Командир отряда устало кивнул.

— И то… верно… — делая короткие паузы в попытке отдышаться, произнёс он. — Барон… не будет рисковать… нельзя… пустить кавалерию в город.

И, глядя в заплаканные глаза Марты, продолжил.

— Спасибо… маги. Спасибо. Хоть… требушеты… сожгли…

— Будем драться? — спросил Марк, в очередной раз поправляя съехавшие очки.

Сержант обессилено ухмыльнулся.

— Будем… умирать, маг. Они нас сейчас сомнут и не заметят.

Вот и всё, подумала Марта. Вот и всё…

Откуда-то из глубин вдруг поднялась неистовая ярость, поджигающая руки колдовским огнём даже без желания хозяйки. Вот и всё? И слава Богам, что всё. По крайней мере, у неё будет шанс поквитаться. За Линда, за Холька, за того безымянного солдата, что погиб от дружественного огня, так и не добежав до крепости. За саму себя…

Шквал арбалетных болтов и стрел продолжал лавиной падать со стены, но тяжелобронированные всадники не обращали на него никакого внимания, продолжая грозным клином надвигаться на обессиленный отряд, выстроившийся жидким строем. Марта уже видела довольные лица кавалеристов, предвкушающие быструю и скорую месть за тот разгром, что они учинили в лагере.

Не дождутся.

Первый из всадников, откуда-то с правого края их массы, испепелился в мгновение, поймав латной грудью фиолетовую стрелу. Брат-близнец с левого фланга тут же повторил его судьбу. К делу моментально подключились и Марк с Пьером, продолжая неистово прореживать имперский строй.

Но недостаточно быстро.

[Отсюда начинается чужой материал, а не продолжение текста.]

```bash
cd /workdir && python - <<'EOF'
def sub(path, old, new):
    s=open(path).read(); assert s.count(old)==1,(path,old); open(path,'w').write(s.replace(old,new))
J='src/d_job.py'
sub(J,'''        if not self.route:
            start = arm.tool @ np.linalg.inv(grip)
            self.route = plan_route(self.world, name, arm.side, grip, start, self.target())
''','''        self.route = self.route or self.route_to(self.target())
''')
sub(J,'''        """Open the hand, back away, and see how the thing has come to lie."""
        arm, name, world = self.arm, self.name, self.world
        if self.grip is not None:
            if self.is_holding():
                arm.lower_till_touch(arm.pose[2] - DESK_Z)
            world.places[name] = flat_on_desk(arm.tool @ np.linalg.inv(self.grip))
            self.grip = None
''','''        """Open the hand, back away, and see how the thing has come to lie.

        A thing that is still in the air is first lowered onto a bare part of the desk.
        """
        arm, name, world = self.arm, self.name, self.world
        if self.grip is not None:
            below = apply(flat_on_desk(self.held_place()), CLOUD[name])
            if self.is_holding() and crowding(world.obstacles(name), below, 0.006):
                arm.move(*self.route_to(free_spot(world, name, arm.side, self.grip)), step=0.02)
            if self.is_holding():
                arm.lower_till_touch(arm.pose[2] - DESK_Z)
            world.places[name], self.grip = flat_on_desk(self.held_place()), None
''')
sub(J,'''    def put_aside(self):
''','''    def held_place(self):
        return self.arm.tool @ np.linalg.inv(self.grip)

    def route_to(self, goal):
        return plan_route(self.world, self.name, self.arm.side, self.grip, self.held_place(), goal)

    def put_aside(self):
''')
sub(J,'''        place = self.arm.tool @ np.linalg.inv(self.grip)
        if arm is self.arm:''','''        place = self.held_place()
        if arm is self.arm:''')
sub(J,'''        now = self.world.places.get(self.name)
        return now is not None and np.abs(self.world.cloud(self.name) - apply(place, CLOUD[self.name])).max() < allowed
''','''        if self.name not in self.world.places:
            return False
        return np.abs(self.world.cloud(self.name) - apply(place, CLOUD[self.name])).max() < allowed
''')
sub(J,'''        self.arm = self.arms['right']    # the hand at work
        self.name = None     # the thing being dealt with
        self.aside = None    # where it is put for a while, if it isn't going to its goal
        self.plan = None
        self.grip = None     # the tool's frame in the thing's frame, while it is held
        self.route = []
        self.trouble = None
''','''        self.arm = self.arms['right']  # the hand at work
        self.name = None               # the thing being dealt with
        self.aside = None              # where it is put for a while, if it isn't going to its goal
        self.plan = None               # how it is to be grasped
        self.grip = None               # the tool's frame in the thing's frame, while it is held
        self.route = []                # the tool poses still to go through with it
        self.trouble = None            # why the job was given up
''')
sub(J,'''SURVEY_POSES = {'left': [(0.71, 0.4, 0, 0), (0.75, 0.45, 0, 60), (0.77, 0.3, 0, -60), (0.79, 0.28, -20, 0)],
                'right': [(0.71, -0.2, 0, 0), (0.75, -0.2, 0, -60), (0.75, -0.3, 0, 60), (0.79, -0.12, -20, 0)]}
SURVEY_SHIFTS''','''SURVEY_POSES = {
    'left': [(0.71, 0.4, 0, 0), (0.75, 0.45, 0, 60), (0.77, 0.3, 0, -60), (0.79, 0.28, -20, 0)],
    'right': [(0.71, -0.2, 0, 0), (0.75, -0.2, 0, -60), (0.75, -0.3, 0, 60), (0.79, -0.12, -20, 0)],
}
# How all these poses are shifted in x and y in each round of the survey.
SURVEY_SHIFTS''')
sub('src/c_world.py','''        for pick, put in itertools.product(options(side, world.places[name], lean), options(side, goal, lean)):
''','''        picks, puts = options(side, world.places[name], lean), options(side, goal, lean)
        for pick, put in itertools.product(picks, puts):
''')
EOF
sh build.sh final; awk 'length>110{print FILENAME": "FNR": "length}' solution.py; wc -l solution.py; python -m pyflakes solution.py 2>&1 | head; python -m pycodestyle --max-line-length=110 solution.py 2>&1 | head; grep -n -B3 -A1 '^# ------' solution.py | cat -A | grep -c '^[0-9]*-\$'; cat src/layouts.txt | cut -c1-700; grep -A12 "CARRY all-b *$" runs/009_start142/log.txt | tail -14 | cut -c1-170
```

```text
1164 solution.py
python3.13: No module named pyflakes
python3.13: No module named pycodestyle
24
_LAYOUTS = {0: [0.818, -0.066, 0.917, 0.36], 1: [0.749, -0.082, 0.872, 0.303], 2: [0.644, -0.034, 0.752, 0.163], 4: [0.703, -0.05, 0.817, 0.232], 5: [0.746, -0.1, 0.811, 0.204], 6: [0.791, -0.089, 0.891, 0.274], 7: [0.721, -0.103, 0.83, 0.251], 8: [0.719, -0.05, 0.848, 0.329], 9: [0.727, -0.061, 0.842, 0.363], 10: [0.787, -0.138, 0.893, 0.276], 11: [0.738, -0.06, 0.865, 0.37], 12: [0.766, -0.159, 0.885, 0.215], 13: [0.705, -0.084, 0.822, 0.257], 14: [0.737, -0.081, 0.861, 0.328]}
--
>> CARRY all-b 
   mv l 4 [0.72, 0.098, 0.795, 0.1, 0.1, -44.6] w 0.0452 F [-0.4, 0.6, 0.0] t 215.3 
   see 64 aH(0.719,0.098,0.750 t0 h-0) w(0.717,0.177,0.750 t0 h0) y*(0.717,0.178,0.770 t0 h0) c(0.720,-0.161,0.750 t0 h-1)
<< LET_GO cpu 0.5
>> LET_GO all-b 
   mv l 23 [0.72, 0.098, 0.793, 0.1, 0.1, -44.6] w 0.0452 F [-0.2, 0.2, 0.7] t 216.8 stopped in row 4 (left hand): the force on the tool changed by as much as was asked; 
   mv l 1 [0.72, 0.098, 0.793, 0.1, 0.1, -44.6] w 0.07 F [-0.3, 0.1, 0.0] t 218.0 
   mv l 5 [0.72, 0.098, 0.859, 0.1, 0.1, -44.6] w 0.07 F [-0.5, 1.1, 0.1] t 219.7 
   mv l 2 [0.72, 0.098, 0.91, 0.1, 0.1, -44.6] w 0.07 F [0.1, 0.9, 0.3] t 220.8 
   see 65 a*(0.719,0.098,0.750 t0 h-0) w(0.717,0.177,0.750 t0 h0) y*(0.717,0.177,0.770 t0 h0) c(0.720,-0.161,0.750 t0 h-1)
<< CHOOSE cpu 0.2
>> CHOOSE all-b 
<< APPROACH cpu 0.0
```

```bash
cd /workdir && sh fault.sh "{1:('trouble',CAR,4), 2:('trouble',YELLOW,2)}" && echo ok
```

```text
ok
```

Кавалерийская армада продолжала неумолимо надвигаться.

За спиной Марты что-то трещало и клокотало, кто-то что-то громко выкрикивал, какие-то команды может быть, но она не обращала на эти звуки никакого внимания. Девушка продолжала швырять одно заклинание за другим, надеясь забрать с собой как можно больше имперцев. Фиолетовый огонь, не смотря на всю ночную усталость, лился струями, обволакивая всё тело девушки.

Ещё один пасс. Ещё один. Лошадиная грудь мелькнула прямо перед глазами, глядя в глаза Марты золочёной маской всадника, какой-то очень важной и знатной шишки, наверное.

Девушка почему-то успела подумать, что примерно так, грозно и завораживающе, выглядел бы Линд, если бы избрал своей стезёй военное дело.

На неё, перед самым последним мгновением, вдруг напал страшный страх. Не в силах увернуться, не в силах отпрыгнуть от нацеленного ей прямо в грудь копья, она сильно зажмурилась, не желая видеть собственную смерть.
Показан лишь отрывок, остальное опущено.